Financial aid is complicated and frustrating, but fraud is not an appropriate -- or a smart -- response. Better to work to find ways to raise money, save money, borrow money if need be.

See http://www.finaid.org/fafsa/maximize.phtml for tips on *legally* maximizing aid eligibility.

In contrast to your blithe assumption that you won't be caught, they say: "Financial aid administrators are obligated to notify the US Department of Education when they encounter cases of fraud. (If they don't, their school is held liable when the US Department of Education audits them.) Every school verifies the FAFSAs of at least one-third of their students, and some schools verify 100% of the financial aid applications. This is in contrast with the IRS, which audits only a very small percentage of tax returns. So if you lie on your financial aid forms, there's a very good chance you'll get caught. ... If you get Federal student aid based on incorrect information, you will have to pay it back; you may also have to pay fines and fees. If you purposely give false or misleading information on your application, you may be fined $10,000, sent to prison, or both."

Here's a court document -- http://www.kentlaw.edu/7circuit/1999/apr/98-2992.html -- regarding an appeal from a sentence received after being found guilty of three counts of filing false income tax returns and one count of presenting a false statement on a college financial aid application. (the restitution related to tax liability was modified, the rest was upheld)

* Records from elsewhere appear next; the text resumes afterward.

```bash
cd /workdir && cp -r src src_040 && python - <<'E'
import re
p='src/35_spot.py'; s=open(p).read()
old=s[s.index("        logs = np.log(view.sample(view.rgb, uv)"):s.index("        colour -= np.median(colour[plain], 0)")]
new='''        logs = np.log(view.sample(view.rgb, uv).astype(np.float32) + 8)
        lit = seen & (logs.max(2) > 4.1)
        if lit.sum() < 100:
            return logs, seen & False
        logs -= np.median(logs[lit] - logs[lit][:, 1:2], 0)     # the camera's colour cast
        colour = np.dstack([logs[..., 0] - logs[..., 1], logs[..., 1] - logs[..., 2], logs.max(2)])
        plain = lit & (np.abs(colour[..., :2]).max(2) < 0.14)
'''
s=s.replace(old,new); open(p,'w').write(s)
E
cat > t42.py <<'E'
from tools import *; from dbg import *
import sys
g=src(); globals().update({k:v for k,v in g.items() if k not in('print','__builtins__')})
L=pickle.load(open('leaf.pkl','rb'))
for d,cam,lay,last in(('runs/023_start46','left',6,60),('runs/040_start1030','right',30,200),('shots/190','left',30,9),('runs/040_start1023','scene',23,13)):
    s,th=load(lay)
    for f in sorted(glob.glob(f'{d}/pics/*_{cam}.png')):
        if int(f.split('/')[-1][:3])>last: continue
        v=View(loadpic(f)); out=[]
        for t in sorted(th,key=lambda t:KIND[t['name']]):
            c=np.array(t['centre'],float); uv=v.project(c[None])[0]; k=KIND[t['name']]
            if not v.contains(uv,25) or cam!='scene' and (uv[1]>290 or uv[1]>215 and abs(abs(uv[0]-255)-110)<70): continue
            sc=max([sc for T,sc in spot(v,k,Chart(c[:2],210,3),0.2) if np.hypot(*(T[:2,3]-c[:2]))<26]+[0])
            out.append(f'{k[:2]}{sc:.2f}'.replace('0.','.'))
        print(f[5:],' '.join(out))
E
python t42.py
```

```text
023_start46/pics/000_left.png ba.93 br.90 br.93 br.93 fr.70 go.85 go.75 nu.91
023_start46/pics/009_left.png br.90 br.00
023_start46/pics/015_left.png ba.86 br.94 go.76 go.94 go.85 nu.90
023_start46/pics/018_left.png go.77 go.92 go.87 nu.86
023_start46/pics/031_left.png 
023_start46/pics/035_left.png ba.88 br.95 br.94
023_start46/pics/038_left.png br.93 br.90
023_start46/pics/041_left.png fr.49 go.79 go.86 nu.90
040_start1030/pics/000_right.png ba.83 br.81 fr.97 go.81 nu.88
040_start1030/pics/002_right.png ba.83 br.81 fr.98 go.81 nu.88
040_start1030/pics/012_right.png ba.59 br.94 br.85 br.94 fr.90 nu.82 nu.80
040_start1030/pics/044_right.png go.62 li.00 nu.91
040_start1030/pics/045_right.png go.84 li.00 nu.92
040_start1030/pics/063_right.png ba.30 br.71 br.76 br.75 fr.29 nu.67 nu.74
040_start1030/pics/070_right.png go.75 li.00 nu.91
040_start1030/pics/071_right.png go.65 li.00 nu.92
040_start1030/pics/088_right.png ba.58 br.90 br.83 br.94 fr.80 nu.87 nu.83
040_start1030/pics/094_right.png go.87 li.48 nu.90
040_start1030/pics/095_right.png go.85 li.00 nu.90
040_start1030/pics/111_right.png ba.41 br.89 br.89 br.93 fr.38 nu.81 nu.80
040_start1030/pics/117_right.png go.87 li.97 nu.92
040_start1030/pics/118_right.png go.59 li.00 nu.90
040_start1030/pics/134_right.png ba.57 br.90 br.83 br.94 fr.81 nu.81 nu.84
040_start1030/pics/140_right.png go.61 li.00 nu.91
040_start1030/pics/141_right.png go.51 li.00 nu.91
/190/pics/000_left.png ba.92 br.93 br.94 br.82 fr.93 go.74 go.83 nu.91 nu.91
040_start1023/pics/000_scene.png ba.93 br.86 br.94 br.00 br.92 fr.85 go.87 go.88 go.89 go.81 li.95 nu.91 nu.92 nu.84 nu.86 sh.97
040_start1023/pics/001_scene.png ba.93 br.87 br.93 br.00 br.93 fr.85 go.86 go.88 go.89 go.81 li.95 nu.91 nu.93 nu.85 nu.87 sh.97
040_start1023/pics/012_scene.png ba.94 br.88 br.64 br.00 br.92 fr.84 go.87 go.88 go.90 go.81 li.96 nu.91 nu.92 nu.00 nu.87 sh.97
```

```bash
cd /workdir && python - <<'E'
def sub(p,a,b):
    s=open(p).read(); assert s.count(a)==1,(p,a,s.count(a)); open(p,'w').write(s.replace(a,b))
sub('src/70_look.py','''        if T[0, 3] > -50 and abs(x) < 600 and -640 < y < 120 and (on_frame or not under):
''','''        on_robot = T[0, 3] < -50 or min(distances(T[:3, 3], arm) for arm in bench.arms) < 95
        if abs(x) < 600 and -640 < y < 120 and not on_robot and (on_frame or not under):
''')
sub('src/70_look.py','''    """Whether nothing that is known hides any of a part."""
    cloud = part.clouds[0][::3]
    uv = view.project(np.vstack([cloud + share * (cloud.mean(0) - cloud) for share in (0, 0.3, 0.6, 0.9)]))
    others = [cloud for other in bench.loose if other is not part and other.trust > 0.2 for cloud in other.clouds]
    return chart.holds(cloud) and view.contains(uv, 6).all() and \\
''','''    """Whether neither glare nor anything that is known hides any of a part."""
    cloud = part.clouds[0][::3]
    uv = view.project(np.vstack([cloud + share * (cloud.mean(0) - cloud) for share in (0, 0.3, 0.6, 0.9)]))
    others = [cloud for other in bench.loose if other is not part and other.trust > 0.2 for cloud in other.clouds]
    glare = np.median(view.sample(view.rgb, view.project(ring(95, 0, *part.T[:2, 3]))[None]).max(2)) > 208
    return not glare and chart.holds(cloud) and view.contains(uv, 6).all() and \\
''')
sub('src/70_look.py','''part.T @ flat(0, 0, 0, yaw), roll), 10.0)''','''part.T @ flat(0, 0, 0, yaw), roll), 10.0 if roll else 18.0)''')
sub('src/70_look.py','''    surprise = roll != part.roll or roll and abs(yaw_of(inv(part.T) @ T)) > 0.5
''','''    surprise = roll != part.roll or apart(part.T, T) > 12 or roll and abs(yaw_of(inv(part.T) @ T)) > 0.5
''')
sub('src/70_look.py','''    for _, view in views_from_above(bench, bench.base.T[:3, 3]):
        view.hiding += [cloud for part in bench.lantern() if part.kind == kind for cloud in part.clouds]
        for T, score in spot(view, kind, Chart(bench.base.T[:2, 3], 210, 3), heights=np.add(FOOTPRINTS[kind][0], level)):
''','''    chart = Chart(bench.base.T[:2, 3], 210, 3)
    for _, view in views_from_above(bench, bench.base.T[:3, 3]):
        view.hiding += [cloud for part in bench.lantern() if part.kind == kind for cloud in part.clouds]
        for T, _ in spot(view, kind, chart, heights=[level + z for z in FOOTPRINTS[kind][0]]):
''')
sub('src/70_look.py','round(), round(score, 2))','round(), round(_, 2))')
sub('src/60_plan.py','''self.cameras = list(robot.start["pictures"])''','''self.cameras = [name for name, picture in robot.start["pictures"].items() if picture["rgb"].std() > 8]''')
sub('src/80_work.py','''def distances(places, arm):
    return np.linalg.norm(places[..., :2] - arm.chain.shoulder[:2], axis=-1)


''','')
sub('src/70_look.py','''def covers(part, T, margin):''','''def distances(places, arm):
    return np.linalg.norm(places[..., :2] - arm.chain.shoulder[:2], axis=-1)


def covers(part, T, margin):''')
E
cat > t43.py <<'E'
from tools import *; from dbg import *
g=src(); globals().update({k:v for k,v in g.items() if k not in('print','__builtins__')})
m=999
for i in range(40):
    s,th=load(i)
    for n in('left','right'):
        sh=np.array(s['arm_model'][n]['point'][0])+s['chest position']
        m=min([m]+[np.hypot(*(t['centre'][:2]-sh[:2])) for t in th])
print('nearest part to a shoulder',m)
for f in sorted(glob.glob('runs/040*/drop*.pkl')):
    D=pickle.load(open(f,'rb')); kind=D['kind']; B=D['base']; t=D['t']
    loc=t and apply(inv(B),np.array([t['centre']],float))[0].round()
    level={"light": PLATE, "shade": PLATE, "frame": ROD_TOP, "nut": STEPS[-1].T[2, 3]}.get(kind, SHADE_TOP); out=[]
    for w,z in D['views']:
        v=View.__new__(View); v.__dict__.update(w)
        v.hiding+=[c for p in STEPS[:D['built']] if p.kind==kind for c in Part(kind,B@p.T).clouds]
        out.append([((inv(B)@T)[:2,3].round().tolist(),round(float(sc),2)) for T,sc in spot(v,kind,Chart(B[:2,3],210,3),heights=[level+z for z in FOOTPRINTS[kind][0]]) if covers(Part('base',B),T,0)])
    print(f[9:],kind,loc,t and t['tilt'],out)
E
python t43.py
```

And see the March 19, 2001 Chronicle of Higher Education for this article: "18 Parents and Their Financial Advisers Are Charged With Federal Student-Aid Fraud" From a followup article in the March 30 issue: "Nearly all of those cases are being resolved with consent judgments in which the defendants agree to pay double the amount of the actual fraud. The judgments currently total more than $825,000, and the money is being returned to the U.S. Department of Education."